During the two weeks she spent at Documenta in June, Lomashko’s point of view oscillated between the role of a participant and an impartial observer. For her, the highlights of Documenta Fifteen turned out to be impromptu encounters with strangers. “I went to a meeting with an art group from Bishkek, Kyrgyzstan, and I felt almost at home, as I have been there many times and worked with local artists and activists”, she recalls. Two elderly German women also came to the meeting who spoke fluent Russian. It turned out they were born in Kyrgyzstan and belonged to a dynasty of Germans who moved there in the 18th century. They re-patriated to Germany after the fall of the Soviet Union. “They invited us all to their home in a small town near Kassel and cooked a delicious traditional Kyrgyz soup called Gulchatay. The walls of their home were covered with paintings by Soviet artists who depicted the Kyrgyz steppes. I had a sense of belonging there too, there was a sense of common history uniting us”. Yet, an uneasy feeling invaded that unexpected moment of peace and unity, as she recognised how fragile it was. “I can only hope that Russia does not invade Kyrgyzstan in the future and does not interfere in Central Asia, as it has done in many former Soviet republics, and these places remain as open for us as they are now”.

 

Lomasko’s favourite place at Documenta Fifteen was St.

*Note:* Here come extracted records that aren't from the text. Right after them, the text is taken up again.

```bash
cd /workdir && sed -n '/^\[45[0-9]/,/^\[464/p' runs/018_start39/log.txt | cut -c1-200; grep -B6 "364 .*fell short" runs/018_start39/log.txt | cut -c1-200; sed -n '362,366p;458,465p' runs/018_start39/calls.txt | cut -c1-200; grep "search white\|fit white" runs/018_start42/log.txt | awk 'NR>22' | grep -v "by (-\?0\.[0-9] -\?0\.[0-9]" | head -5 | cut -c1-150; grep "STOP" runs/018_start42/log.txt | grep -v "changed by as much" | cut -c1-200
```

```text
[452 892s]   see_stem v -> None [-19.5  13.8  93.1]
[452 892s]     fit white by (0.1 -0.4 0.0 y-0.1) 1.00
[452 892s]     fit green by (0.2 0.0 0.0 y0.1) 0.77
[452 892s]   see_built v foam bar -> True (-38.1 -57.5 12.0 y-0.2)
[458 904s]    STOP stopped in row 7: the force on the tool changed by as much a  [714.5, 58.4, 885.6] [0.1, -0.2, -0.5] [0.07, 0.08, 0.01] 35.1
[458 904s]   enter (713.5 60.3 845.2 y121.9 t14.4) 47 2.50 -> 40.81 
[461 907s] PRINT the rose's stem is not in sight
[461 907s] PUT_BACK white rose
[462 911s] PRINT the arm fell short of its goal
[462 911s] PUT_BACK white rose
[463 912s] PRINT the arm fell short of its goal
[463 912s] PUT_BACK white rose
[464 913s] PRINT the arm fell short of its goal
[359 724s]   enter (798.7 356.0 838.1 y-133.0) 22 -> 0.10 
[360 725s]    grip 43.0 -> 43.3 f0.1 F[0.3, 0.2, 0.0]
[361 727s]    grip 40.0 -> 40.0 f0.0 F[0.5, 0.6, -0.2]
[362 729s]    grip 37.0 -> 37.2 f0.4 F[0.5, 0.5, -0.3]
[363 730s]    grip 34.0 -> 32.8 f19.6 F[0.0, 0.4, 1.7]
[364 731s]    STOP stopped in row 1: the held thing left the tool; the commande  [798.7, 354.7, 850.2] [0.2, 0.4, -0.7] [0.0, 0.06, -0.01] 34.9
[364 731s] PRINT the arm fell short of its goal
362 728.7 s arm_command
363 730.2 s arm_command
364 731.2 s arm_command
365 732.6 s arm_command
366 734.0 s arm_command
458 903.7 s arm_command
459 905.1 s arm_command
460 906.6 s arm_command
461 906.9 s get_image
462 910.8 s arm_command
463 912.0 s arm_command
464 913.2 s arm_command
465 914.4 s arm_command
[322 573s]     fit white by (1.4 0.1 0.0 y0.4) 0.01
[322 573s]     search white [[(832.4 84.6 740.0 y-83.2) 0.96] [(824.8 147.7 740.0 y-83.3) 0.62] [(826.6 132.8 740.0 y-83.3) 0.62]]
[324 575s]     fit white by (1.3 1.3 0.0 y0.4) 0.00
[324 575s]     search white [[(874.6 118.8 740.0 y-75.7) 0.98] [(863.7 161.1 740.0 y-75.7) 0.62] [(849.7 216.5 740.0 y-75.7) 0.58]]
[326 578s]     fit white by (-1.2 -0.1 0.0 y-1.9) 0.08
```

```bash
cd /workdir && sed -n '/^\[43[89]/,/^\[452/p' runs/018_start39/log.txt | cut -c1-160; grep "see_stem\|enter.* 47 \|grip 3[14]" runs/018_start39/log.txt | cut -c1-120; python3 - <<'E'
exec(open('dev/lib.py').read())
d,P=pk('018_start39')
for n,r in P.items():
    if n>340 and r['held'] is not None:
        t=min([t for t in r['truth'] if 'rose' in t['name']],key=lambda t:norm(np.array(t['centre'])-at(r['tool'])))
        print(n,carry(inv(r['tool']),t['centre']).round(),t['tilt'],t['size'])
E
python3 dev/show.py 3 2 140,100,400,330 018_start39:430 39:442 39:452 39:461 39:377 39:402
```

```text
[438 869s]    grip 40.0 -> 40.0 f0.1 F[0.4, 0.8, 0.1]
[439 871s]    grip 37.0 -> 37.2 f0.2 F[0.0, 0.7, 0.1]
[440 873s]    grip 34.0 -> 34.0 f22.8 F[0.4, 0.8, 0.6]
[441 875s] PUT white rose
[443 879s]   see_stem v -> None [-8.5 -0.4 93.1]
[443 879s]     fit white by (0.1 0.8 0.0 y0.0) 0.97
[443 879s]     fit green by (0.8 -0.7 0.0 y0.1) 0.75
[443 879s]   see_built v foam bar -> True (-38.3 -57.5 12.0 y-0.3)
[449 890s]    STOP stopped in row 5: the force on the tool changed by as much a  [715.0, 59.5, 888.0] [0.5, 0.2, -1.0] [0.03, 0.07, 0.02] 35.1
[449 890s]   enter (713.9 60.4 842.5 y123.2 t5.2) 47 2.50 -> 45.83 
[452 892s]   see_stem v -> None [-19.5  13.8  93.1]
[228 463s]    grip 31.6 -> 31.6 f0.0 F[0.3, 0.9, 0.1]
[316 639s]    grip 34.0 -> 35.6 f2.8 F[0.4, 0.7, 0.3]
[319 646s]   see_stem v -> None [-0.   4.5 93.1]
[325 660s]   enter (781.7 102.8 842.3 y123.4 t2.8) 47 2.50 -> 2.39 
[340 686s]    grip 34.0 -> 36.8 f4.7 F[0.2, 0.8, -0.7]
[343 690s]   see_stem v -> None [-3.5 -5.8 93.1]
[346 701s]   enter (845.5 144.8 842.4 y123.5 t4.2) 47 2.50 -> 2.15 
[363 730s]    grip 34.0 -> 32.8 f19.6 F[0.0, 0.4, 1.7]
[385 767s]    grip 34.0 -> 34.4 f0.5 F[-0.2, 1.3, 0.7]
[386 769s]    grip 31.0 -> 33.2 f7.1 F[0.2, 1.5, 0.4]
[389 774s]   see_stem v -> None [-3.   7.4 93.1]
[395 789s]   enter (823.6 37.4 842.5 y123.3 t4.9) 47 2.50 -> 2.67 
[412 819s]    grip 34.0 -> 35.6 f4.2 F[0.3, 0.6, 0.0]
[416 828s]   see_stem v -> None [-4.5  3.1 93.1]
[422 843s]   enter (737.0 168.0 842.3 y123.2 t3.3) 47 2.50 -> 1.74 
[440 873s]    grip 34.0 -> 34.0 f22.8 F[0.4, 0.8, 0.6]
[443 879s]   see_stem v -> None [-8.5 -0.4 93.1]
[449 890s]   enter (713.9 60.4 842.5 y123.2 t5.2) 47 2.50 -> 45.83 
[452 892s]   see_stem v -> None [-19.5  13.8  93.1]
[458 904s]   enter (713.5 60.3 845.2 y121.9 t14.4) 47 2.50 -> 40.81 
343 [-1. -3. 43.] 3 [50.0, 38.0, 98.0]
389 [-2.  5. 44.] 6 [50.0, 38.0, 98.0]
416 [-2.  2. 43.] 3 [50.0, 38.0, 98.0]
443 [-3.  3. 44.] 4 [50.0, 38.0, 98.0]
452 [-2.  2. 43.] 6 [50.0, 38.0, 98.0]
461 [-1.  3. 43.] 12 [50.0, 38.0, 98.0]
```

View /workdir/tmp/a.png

Kunigundis Roman Catholic church where Atis Rezistans, an art collective from Haiti, exhibited works made from the most unusual materials, including human sculls. “I have worked extensively in the field of social art, making narrative works with rather rigid drawings and compositions. With the Atis Rezistans artists I saw forms that sprouted freely from one another, like in the plant world. Yes, they also work with political and social themes, but not in the same way as western artists. In my opinion, there is also a place for mysticism in their work. To be honest, I like that, and I want to move in that direction myself.”

 

Lomasko still owns a special and not insignificant memento from this unforgettable encounter. “I spent a lot of time with them, interviewing and portraying them and in the end they even gave me a sculpture of a benign spirit which they had made. It does not fit in a suitcase, yet there was no question of refusing, it is a museum piece! And I'm sure this good demon will help me get to where I want to be.” One might wonder if Lomasko is inadverently following in the footsteps of Post-Impressionists who found inspiration in the exotic ‘tribal’ art of the African colonies. The concepts and narrative may change, but art history repeats itself more often that we dare to admit.